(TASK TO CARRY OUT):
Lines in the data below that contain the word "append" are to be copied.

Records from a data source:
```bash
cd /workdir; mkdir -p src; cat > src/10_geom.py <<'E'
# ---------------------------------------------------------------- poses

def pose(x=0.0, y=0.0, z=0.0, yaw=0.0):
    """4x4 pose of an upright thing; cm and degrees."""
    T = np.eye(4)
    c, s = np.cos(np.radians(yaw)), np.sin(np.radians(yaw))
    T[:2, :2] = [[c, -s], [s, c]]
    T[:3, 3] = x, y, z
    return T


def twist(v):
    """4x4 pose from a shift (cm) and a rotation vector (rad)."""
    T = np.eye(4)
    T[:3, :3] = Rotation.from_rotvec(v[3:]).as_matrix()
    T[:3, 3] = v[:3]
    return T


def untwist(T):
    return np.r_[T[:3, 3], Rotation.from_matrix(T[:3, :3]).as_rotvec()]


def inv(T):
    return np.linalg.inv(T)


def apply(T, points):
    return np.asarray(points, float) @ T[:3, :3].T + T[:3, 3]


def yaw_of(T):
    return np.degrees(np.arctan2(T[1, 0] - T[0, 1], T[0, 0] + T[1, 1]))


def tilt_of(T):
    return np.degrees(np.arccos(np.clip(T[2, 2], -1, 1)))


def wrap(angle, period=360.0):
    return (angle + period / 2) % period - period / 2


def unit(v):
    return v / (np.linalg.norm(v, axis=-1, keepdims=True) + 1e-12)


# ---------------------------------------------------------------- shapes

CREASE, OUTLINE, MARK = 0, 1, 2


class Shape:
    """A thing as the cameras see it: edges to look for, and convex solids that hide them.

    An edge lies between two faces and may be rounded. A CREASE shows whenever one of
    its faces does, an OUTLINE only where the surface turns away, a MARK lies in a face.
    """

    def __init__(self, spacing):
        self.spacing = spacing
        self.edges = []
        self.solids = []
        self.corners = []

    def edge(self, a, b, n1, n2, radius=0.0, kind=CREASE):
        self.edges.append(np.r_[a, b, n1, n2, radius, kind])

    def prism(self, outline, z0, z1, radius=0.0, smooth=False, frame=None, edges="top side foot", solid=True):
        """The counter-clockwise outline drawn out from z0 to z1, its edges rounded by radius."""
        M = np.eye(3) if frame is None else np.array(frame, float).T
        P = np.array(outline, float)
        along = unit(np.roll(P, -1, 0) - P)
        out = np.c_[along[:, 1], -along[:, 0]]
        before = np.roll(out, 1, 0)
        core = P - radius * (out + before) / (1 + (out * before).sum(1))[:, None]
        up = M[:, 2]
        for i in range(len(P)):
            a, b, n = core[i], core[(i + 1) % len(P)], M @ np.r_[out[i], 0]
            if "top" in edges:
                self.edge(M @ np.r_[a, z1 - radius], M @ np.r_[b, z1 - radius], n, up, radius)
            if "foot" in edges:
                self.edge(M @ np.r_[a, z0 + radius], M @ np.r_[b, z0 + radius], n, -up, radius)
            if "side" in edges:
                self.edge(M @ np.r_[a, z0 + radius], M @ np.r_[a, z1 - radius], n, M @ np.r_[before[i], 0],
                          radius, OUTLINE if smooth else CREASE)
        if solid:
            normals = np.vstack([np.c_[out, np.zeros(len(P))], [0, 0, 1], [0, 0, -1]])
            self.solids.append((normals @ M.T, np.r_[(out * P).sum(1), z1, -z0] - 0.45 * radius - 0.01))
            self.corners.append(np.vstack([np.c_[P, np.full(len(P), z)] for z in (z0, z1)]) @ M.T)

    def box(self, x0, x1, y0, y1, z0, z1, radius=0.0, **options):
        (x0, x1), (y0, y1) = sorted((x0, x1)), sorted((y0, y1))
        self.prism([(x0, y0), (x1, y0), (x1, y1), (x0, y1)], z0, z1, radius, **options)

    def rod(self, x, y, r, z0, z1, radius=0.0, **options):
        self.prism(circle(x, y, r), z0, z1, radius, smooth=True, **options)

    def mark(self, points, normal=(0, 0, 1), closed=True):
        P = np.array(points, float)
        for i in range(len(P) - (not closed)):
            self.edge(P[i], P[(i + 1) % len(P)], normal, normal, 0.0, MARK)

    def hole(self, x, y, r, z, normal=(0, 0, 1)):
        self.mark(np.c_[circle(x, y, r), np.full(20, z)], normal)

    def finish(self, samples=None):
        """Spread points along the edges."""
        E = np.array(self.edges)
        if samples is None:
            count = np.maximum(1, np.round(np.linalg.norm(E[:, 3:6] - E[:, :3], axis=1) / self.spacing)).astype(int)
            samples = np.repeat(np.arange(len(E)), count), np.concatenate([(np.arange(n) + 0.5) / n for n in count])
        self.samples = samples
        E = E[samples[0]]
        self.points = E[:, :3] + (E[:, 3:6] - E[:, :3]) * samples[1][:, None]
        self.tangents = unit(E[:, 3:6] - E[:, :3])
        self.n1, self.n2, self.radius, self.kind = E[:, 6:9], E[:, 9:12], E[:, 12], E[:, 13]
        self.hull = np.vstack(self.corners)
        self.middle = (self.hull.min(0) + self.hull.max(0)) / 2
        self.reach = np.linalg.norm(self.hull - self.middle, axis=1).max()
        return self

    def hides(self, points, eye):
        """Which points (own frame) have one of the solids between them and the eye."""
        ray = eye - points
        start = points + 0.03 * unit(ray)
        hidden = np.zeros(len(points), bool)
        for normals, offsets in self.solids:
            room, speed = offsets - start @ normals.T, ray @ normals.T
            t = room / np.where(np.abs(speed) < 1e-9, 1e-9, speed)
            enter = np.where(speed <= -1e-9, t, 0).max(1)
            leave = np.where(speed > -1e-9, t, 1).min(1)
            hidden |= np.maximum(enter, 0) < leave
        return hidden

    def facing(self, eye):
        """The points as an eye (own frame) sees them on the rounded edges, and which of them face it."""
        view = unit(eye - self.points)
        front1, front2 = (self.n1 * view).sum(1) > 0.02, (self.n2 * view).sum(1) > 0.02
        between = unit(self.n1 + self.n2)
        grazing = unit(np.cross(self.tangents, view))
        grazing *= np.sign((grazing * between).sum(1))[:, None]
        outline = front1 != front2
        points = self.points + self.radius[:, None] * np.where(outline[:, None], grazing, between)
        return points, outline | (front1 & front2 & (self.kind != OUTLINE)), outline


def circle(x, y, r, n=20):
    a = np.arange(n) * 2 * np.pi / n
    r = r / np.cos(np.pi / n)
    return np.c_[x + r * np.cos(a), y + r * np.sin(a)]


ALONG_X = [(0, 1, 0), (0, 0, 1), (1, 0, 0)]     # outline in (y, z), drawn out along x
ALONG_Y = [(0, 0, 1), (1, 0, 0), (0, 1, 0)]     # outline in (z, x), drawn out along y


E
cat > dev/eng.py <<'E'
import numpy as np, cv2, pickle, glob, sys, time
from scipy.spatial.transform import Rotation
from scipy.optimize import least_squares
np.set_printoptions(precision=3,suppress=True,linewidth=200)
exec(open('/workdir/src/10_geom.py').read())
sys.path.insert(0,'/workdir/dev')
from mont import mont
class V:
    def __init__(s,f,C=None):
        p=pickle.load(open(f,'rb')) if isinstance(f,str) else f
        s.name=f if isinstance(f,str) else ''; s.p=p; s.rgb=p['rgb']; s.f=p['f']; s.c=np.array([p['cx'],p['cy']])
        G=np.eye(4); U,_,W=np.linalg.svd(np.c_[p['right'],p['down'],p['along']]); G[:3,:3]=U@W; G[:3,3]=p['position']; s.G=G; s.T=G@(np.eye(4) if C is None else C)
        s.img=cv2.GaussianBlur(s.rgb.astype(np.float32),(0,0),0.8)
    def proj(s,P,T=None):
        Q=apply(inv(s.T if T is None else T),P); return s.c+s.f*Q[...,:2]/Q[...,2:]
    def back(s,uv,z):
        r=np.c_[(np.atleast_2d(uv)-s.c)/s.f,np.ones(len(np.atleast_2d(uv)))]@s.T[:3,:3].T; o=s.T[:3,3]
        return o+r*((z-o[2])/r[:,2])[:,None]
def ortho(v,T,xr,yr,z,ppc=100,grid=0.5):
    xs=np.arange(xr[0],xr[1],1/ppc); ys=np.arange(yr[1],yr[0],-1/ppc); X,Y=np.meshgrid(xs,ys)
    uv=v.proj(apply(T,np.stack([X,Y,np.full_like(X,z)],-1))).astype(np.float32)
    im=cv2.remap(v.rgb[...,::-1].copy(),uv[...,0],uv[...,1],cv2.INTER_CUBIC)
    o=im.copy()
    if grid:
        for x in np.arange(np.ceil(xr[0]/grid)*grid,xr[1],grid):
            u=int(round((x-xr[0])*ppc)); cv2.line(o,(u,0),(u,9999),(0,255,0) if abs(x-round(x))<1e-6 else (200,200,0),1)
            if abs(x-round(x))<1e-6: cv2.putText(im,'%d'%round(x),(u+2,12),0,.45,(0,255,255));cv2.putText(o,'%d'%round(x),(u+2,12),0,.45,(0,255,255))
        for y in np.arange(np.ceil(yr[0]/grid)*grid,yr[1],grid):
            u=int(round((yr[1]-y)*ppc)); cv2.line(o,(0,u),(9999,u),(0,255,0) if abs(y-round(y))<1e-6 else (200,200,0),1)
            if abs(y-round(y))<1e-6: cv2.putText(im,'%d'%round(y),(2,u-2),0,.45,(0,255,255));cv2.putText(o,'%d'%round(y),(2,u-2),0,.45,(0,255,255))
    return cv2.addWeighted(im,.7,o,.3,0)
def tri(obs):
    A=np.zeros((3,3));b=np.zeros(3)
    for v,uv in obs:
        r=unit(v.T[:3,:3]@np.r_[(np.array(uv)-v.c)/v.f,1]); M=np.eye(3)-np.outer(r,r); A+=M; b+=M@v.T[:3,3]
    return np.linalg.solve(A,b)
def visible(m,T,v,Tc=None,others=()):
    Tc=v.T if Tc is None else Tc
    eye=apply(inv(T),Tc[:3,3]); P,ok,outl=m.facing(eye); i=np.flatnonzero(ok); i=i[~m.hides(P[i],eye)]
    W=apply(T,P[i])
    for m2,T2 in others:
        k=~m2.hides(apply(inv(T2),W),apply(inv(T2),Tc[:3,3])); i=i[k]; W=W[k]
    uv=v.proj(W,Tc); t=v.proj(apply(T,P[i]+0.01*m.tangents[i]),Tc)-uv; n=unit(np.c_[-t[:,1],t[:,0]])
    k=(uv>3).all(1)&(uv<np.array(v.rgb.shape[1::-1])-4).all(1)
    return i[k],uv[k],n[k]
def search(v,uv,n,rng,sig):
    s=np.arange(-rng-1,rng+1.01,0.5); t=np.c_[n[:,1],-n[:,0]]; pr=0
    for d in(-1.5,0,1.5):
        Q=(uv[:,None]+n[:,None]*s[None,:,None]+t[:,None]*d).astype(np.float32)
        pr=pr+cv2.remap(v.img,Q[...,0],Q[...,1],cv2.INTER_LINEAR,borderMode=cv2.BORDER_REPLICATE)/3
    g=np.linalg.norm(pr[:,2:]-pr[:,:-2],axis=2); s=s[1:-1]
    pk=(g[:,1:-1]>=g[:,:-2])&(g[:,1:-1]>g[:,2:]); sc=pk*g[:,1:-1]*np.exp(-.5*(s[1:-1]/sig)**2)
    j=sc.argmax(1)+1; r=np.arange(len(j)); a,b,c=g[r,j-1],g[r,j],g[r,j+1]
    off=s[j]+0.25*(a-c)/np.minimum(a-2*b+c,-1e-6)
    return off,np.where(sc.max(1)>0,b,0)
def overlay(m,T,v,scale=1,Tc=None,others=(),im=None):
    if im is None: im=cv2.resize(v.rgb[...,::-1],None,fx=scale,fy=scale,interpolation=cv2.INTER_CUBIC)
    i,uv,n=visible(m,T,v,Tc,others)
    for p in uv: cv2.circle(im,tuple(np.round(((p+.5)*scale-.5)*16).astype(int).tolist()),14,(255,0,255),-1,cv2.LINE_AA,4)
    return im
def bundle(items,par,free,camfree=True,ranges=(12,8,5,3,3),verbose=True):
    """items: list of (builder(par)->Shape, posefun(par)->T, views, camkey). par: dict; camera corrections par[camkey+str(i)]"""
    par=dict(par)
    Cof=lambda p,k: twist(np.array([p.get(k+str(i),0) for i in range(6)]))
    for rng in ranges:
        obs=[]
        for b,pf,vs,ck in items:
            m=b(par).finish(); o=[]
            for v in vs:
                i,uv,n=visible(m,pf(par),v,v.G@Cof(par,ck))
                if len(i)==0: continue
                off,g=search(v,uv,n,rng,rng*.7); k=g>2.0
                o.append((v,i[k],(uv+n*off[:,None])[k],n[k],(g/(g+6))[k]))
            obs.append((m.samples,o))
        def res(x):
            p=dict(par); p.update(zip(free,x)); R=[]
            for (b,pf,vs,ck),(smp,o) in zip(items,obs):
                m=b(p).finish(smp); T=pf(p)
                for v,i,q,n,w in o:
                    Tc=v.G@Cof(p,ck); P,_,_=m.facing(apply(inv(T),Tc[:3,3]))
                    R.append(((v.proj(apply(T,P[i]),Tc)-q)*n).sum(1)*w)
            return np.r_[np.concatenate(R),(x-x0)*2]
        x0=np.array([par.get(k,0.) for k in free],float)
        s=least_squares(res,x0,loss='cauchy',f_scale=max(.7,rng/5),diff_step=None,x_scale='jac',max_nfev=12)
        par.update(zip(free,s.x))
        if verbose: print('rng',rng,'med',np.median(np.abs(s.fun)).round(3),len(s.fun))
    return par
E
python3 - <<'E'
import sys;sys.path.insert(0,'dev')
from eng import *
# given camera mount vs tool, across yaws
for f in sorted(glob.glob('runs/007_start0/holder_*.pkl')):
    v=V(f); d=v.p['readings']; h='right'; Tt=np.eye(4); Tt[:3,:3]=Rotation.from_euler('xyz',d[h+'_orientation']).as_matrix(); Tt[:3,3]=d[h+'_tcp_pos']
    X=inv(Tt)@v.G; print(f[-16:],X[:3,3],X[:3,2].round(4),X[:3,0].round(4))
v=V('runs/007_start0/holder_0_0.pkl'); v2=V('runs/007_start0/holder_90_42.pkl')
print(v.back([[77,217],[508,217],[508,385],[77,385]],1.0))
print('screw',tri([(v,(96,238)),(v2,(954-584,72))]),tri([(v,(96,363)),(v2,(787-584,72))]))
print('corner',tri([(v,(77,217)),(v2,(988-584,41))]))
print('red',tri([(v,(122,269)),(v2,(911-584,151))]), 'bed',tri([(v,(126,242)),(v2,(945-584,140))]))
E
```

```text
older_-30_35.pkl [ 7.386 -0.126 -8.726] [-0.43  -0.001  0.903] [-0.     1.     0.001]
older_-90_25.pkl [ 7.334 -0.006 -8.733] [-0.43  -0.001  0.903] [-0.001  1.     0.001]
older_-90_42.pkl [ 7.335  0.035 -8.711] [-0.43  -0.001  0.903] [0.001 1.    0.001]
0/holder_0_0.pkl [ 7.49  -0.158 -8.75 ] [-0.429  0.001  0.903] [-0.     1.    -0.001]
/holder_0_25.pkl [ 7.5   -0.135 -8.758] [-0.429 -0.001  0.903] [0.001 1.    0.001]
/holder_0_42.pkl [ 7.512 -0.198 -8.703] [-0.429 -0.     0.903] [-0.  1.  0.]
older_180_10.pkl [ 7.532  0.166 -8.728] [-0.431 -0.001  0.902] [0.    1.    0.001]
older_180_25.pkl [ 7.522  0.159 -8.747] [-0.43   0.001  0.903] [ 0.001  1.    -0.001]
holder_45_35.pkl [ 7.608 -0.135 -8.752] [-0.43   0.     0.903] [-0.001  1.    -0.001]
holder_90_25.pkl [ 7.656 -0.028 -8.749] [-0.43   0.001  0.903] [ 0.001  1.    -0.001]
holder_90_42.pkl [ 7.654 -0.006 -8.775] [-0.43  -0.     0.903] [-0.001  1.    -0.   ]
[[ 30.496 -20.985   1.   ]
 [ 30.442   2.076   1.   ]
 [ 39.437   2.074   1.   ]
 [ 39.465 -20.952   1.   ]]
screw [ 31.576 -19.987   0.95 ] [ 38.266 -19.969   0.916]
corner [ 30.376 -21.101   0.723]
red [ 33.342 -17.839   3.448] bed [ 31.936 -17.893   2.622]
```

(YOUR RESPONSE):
        self.edges.append(np.r_[a, b, n1, n2, radius, kind])
            self.solids.append((normals @ M.T, np.r_[(out * P).sum(1), z1, -z0] - 0.45 * radius - 0.01))
            self.corners.append(np.vstack([np.c_[P, np.full(len(P), z)] for z in (z0, z1)]) @ M.T)
                o.append((v,i[k],(uv+n*off[:,None])[k],n[k],(g/(g+6))[k]))
            obs.append((m.samples,o))
                    R.append(((v.proj(apply(T,P[i]),Tc)-q)*n).sum(1)*w)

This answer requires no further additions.